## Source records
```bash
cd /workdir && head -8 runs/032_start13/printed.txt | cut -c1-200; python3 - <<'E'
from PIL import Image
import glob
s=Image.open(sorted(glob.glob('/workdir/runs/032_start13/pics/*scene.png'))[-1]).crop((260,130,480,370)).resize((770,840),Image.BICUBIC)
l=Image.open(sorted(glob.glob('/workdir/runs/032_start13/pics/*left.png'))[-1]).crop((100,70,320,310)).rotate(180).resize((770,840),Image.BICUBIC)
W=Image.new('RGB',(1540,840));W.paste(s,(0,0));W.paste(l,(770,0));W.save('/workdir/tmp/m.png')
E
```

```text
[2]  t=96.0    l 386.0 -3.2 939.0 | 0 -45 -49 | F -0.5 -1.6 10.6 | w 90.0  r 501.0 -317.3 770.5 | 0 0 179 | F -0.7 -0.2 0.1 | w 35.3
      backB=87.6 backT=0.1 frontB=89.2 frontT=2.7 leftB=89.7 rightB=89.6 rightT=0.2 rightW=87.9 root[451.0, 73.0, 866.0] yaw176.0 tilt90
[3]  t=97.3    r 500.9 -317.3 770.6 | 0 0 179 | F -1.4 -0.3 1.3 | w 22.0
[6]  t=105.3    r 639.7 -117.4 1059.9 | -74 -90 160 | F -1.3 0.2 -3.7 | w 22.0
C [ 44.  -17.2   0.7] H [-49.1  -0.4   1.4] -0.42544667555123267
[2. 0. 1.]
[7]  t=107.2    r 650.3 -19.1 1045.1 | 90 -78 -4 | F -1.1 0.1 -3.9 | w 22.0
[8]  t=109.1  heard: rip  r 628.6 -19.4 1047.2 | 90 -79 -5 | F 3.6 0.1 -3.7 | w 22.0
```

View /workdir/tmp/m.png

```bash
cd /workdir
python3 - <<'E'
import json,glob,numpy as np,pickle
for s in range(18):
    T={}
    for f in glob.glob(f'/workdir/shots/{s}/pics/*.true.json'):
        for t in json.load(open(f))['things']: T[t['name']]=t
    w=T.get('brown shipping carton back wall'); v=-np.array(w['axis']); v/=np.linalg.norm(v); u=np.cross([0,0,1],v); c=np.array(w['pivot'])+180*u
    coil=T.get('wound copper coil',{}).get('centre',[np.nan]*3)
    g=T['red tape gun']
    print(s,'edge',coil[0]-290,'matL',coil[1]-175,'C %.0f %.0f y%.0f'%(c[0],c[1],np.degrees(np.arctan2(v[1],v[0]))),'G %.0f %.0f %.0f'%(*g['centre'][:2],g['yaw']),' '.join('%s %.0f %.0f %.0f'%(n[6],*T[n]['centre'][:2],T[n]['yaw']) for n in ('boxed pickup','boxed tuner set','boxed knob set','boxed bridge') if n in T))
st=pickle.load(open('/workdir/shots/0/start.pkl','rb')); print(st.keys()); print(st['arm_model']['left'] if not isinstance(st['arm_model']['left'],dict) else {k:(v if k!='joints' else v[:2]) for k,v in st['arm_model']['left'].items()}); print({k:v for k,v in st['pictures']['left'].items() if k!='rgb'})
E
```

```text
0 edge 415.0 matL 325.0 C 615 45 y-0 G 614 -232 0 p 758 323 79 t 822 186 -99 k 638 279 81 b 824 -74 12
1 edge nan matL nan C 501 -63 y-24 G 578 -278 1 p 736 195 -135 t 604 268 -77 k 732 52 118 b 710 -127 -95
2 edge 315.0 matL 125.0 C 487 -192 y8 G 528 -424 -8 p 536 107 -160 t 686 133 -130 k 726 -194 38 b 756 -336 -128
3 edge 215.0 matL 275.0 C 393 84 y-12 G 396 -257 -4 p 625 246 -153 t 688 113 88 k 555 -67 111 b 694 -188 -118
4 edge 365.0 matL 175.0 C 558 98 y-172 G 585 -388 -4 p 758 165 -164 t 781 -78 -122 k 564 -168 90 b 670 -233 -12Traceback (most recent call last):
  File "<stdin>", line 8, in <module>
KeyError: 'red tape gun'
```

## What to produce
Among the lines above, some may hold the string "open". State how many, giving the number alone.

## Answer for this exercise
4